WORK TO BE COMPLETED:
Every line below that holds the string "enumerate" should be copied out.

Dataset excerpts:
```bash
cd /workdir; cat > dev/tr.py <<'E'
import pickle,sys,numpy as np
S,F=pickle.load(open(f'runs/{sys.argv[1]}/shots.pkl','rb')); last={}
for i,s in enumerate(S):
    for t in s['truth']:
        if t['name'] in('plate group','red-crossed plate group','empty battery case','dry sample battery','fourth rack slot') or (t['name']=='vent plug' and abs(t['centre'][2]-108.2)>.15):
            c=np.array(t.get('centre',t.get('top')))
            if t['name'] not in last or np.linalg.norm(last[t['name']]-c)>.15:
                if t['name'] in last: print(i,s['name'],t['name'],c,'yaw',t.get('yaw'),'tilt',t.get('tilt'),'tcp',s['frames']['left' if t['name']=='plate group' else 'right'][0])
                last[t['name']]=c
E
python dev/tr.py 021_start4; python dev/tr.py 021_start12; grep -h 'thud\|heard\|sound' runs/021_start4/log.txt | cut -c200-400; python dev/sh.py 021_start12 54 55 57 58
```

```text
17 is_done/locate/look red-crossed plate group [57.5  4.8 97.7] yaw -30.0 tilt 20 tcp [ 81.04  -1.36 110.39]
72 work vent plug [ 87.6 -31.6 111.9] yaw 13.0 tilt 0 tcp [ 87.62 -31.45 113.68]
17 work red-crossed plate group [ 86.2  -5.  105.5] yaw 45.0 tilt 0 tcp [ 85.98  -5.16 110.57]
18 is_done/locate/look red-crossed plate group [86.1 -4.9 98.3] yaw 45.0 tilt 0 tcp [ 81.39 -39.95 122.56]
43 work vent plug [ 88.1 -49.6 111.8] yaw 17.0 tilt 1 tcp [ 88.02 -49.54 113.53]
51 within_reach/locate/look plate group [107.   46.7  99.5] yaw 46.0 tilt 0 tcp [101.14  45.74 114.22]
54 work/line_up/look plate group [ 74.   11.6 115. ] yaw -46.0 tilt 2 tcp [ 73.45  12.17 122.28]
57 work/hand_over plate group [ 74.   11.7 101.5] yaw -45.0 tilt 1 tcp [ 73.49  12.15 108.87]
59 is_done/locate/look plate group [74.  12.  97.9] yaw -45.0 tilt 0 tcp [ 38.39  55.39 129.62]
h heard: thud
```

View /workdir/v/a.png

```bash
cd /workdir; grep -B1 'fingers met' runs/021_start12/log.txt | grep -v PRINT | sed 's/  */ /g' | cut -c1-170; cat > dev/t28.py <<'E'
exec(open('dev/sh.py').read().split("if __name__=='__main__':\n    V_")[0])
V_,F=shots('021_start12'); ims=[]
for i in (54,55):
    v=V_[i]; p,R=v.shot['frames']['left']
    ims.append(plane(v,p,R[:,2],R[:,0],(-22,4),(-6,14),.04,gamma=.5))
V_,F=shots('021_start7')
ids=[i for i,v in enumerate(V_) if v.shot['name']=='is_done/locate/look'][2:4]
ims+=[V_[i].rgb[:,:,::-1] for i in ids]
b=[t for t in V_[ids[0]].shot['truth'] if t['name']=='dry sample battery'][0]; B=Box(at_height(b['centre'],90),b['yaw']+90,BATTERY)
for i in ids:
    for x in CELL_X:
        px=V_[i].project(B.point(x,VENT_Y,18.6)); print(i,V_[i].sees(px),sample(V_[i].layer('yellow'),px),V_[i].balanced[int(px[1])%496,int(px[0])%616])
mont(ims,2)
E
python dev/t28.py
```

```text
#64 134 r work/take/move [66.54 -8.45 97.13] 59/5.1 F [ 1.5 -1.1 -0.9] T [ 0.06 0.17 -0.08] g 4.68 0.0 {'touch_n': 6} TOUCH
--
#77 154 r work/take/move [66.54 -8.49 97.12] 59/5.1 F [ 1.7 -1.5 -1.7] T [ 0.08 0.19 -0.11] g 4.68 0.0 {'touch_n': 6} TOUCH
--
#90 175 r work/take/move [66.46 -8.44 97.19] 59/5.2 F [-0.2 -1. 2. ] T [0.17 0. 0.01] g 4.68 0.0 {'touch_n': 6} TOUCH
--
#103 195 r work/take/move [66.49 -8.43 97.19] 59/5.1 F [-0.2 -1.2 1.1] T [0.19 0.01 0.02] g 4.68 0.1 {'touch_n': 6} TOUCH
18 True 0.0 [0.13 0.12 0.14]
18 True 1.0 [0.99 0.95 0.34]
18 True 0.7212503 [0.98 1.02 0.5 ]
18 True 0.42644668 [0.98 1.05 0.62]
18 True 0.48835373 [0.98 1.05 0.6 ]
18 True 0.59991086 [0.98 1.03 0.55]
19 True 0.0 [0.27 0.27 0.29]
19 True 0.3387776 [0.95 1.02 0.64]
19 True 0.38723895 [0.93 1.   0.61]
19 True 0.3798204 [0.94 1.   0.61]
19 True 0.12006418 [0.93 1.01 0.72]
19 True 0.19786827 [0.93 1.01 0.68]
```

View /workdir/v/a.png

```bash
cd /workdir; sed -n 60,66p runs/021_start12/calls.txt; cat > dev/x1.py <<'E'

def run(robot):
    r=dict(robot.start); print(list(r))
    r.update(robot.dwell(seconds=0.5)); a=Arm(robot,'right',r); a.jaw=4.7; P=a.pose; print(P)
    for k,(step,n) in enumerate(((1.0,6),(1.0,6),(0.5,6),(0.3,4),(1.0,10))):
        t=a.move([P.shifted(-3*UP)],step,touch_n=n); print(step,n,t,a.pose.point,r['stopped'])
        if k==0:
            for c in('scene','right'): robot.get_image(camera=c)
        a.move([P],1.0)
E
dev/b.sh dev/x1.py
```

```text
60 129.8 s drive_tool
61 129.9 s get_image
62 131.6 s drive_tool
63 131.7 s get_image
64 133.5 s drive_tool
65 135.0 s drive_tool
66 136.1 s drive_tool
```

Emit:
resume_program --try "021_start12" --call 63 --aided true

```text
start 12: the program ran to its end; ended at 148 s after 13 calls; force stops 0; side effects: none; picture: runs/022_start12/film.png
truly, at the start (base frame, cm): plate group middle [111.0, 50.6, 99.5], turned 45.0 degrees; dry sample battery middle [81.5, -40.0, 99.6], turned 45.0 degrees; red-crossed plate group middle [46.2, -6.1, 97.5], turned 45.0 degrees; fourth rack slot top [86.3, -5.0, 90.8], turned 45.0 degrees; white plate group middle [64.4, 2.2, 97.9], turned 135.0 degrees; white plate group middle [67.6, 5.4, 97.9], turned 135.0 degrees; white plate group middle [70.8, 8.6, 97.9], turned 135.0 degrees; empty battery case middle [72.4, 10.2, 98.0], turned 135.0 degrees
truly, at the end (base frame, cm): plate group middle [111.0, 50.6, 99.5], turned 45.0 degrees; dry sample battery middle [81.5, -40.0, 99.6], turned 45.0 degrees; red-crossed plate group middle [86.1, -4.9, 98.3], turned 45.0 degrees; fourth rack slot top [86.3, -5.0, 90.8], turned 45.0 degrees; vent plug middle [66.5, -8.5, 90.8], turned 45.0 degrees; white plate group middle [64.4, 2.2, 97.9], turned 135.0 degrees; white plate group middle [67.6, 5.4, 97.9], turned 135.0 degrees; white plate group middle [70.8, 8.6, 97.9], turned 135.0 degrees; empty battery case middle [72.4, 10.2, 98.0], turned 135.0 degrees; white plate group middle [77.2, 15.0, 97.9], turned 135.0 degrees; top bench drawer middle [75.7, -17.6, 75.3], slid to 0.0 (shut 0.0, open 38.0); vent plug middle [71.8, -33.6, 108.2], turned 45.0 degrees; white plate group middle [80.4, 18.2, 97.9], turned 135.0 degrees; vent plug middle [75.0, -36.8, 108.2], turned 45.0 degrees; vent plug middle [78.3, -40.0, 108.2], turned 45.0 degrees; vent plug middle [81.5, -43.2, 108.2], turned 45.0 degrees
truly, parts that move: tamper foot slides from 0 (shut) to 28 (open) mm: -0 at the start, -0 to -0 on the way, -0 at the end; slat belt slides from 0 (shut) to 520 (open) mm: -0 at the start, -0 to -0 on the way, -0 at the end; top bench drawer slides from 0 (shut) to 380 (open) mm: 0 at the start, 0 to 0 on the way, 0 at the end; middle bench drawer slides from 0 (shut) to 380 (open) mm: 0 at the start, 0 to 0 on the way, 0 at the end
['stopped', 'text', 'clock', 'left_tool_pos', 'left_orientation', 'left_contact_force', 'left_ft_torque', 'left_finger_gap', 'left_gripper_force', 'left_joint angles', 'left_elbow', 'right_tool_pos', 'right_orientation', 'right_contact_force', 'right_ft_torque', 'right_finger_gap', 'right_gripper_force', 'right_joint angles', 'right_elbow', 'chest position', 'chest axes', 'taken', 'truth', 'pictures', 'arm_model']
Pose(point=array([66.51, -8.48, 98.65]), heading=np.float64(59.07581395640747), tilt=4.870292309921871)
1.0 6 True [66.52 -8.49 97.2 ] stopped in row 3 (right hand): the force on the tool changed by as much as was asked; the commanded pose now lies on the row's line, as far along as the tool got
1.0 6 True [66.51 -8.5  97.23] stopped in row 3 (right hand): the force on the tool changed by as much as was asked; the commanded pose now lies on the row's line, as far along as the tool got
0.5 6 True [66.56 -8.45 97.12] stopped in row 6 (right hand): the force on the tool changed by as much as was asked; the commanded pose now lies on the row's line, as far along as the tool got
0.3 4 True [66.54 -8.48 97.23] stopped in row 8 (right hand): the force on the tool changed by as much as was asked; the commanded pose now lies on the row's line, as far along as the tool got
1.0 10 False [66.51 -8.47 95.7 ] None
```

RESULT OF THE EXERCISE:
for i,s in enumerate(S):
ids=[i for i,v in enumerate(V_) if v.shot['name']=='is_done/locate/look'][2:4]
    for k,(step,n) in enumerate(((1.0,6),(1.0,6),(0.5,6),(0.3,4),(1.0,10))):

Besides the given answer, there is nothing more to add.